Есть основания полагать, что Бахтин согласился бы с таким выводом Иванова: катастрофу и ее карикатуру – скандал – "наш поэт должен, по закону своего творчества, объяснить и обусловить трояко <…>. Во-первых, из метафизической антиномии личной воли, чтобы видно было, как Бог и дьявол борются в сердцах людей; во-вторых, из психологического прагматизма, т. е. из связи и развития периферических состояний сознания, из цепи переживаний, из зыби волнений, приводящих к решительному толчку, последнему аффекту, необходимому для преступления; в-третьих, наконец, из прагматизма внешних событий, из их паутинного плетения, образующего тончайшую, но мало-помалу становящуюся нерасторжимой ткань житейских условий, логика которых неотвратимо приводит к преступлению" (4, 413).

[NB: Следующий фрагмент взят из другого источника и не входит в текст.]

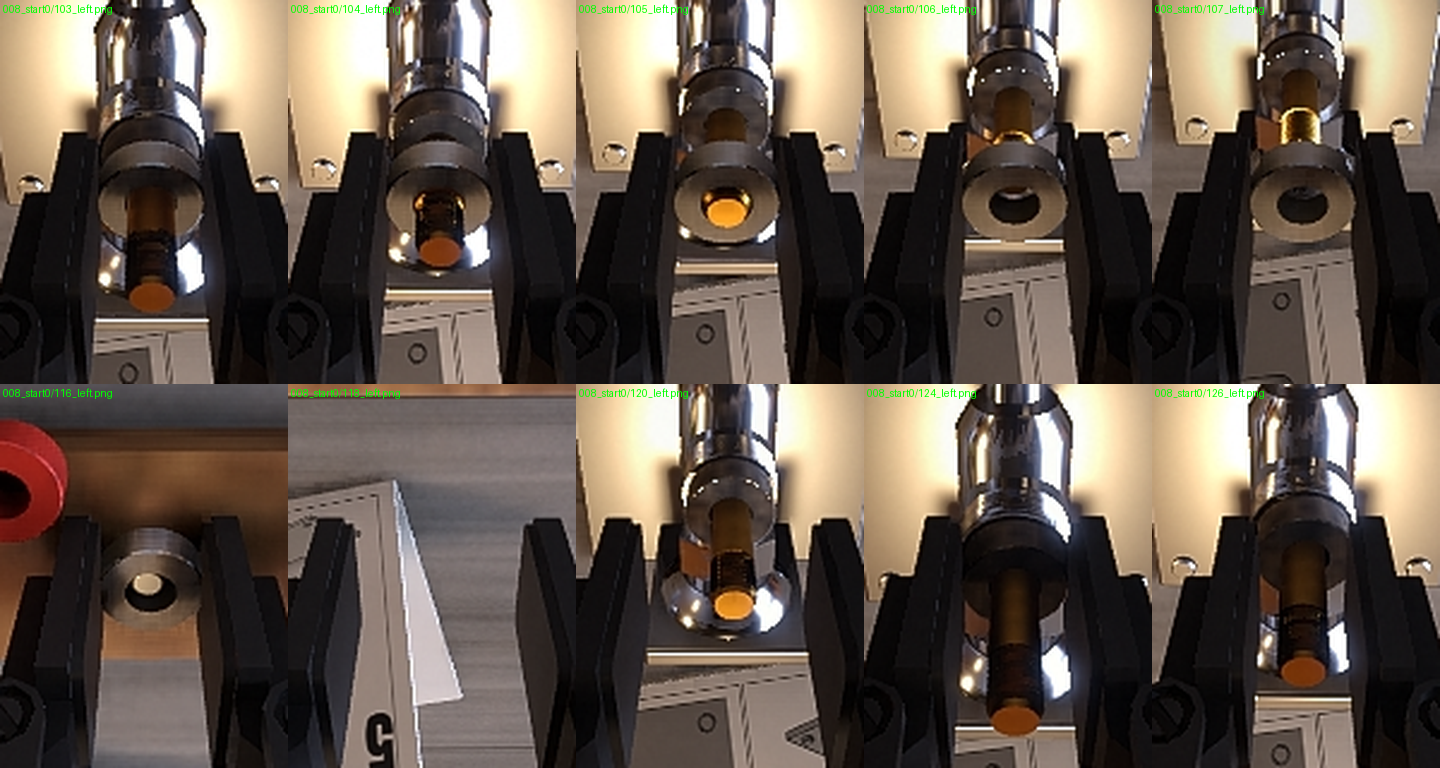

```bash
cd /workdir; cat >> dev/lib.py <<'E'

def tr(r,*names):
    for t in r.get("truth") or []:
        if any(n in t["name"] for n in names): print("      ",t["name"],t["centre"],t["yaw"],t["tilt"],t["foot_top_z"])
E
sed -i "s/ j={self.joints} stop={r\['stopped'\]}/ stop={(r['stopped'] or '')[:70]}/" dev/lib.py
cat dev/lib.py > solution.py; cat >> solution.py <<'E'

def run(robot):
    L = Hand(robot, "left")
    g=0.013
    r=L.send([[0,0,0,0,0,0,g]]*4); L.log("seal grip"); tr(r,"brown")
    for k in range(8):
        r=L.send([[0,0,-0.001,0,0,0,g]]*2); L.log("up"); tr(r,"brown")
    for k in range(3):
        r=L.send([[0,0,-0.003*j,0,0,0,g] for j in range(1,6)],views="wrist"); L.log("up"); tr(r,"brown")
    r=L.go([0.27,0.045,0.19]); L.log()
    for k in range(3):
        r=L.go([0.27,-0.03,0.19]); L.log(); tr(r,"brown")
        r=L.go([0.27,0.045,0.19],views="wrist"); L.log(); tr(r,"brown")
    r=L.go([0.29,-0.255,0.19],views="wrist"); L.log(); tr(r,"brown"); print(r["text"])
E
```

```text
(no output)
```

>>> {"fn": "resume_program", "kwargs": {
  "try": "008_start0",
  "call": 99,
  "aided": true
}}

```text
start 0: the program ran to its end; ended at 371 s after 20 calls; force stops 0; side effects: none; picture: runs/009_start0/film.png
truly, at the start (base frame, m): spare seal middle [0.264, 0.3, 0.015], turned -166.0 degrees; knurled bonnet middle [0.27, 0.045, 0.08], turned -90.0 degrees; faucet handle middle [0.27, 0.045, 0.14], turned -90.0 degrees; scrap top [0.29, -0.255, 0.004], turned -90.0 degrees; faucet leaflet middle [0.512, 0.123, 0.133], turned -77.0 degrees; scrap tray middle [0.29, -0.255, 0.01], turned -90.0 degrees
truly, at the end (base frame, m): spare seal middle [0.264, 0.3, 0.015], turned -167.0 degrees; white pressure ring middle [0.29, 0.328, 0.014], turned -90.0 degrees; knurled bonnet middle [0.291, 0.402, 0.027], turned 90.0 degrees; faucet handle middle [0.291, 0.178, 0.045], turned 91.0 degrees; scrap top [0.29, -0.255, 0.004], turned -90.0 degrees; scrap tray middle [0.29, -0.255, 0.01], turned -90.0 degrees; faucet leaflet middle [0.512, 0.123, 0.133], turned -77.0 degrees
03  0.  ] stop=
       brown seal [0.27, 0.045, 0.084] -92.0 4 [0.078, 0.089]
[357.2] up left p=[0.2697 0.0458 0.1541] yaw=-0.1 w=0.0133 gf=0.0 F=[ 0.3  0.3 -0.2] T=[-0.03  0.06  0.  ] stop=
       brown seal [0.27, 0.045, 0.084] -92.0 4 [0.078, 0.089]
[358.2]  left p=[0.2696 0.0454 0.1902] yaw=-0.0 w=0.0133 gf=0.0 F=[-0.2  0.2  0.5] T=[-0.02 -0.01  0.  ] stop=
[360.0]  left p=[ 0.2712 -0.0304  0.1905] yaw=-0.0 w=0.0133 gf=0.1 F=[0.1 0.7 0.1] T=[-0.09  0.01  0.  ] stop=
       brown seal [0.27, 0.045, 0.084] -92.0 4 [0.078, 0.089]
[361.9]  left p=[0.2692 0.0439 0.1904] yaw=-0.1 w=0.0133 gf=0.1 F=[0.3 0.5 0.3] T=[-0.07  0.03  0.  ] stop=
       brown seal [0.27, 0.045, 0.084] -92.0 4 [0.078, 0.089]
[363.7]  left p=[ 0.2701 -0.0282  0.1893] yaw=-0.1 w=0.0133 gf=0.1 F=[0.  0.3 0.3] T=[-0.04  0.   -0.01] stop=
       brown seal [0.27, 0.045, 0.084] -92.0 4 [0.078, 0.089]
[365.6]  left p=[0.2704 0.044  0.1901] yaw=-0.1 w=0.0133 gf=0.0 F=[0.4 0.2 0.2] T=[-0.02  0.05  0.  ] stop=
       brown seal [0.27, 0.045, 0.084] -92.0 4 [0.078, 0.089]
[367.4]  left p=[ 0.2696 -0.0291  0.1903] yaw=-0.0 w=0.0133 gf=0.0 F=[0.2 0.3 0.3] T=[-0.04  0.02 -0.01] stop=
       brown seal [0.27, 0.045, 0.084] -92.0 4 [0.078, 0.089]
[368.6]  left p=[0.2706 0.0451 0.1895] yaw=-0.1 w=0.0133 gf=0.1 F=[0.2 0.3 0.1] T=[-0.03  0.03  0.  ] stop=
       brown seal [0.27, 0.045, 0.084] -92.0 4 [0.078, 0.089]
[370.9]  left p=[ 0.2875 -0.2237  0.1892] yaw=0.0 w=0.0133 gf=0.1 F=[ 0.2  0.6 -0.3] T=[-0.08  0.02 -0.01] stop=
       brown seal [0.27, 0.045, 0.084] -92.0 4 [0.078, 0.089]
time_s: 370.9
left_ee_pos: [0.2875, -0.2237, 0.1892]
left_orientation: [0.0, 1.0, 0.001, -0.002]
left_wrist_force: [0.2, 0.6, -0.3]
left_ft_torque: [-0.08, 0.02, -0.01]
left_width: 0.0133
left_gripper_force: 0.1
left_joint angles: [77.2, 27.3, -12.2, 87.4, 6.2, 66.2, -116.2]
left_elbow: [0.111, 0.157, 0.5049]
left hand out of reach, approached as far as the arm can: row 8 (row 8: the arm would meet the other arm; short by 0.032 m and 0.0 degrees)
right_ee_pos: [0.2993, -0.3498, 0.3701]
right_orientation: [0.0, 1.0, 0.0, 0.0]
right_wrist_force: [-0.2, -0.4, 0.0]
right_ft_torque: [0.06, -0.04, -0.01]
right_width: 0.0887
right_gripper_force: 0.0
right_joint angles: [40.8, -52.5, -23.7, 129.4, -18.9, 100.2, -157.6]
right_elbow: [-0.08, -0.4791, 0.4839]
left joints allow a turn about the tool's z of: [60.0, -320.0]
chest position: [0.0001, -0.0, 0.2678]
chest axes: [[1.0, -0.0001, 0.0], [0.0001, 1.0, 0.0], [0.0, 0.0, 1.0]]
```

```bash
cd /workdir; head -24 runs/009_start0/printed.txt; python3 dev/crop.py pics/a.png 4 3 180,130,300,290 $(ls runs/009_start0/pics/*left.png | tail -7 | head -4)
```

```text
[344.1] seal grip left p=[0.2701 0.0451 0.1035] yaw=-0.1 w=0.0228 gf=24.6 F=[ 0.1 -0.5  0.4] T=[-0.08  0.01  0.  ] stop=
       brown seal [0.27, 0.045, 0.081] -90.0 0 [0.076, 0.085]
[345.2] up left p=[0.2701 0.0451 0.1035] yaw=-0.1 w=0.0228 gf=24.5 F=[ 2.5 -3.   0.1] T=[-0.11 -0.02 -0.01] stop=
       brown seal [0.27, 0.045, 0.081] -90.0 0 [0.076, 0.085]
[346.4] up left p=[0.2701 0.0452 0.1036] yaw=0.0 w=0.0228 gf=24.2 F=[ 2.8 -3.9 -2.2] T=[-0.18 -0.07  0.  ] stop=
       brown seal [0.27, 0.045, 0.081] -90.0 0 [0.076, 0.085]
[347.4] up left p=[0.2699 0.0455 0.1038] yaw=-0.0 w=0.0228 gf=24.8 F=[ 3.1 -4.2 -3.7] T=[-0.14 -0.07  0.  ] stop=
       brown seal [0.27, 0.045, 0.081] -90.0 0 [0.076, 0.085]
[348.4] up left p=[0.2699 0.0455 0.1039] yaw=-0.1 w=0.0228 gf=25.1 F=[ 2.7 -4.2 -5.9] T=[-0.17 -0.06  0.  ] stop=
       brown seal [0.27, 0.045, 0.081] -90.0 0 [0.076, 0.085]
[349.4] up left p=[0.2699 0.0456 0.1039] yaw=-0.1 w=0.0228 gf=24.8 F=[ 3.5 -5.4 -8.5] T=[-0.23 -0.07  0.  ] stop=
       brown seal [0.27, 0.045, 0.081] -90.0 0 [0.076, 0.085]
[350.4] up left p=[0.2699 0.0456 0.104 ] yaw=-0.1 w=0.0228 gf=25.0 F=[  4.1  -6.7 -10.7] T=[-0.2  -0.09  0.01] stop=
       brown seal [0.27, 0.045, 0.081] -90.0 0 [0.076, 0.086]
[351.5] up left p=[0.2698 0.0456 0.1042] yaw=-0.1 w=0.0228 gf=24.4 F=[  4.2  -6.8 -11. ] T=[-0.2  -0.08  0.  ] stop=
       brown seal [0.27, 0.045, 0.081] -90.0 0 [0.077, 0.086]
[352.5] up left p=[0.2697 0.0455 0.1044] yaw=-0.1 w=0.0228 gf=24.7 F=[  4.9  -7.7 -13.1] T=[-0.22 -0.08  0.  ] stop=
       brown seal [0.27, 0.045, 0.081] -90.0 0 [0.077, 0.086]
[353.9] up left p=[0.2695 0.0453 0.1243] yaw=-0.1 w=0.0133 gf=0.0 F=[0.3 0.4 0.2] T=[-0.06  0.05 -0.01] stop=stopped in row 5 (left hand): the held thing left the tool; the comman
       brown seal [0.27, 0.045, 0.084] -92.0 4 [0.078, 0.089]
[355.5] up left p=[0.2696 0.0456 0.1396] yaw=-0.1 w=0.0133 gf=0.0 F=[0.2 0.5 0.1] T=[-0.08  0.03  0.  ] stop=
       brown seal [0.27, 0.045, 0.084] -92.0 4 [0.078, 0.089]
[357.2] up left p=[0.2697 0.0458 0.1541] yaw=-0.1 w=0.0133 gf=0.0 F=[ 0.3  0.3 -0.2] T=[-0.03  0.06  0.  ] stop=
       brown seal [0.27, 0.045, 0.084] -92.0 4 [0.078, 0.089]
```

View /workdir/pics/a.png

Новый виток интереса к проблеме катарсиса у Достоевского связан с публикацией эссе ГС. Померанца (1991) – нечто вроде рецензии на "Спор о Достоевском" (Театр. 1990, № 2) Ф. Горенштейна, а на деле – опровержение бердяевской философии Эроса. Статья начата утверждением: "Те, кто любят и понимают Достоевского, часто сближают его с классической трагедией. А те, кто Достоевского в целом не чувствуют и не находят у него катарсиса, говорят о бессмысленной жестокости его таланта <…>". Приведенная фраза – парафраз из пражской книги Бердяева "Миросозерцание Достоевского" (1923): "Трагедия Достоевского, как и всякая истинная трагедия, имеет катарсис, очищение и освобождение. Не видят и не знают Достоевского те, которых он исключительно повергает в мрак, в безысходность, которых он мучит и не радует". Бердяев не был одинок в своем выводе; писали об этом и Д. Мережковский, и Б. Вышеславцев.
Классический катарсис предполагал подражание действию и возгонку актерских и зрительских страстей. "И трагедия, и таинства возникали из мимесиса и катарзиса. Но трагедия пошла по тому же открытому зрительскому пути, что и лежавший в ней народный мим, – по пути демократического широкого зрелища. Мистерии, напротив, недоразвились до демократического жанра, перешли в культ и замкнулись в нем". Теперь, когда применительно к прозе Достоевского слова "трагедия" и "мистерия" приходится употреблять иносказательно, а не в смысле старинных жанровых имен драматизованного и обрядового действа, следует понимать так, что писатель не трагедию или мистерию воссоздает, но изображает вселенский трагизм жизни, который можно назвать и мистериальным состоянием мира, если понимать "мистерию" как приоритетную форму экзистенциальной драмы внутри живой жизни, для которой характерны: 1) сакральная заданность сюжета ("Голгофа"); 2) жертва в качестве ситуативного центра; 3) мотив искупления/спасения. Эти три момента, переживаемые как темы христианской жизни и как проблемы христианской этики, центрированы в плане самосознания автора и делегированы сознанию героя, чтобы быть предъявленными читателю как три вечных вопроса. Никакими посулами эмпирического знания и опытом житейской повседневности проблематики мистериальной реальности не воспринять, не оценить и не понять, как не понять ее и в терминах современного писателю философского знания. Автор мог рассчитывать здесь либо на интуицию, т. е. "непосредственное знание", либо на детскую умудренность старца, ребенка или юродивого. Достоевский вынужден был говорить о насущном за пределами самого "насущного" – на краях бытия и на пороге гнозиса. Как автор апеллировать он мог только к чувству, т. е. ко всей обычной апперцептивной активности своих собеседников, но непременно усиленной до статуса тех самых "духовных чувств", о которых говорил Кант в конце "Первого введения в Критику способности суждения" (1789–1790).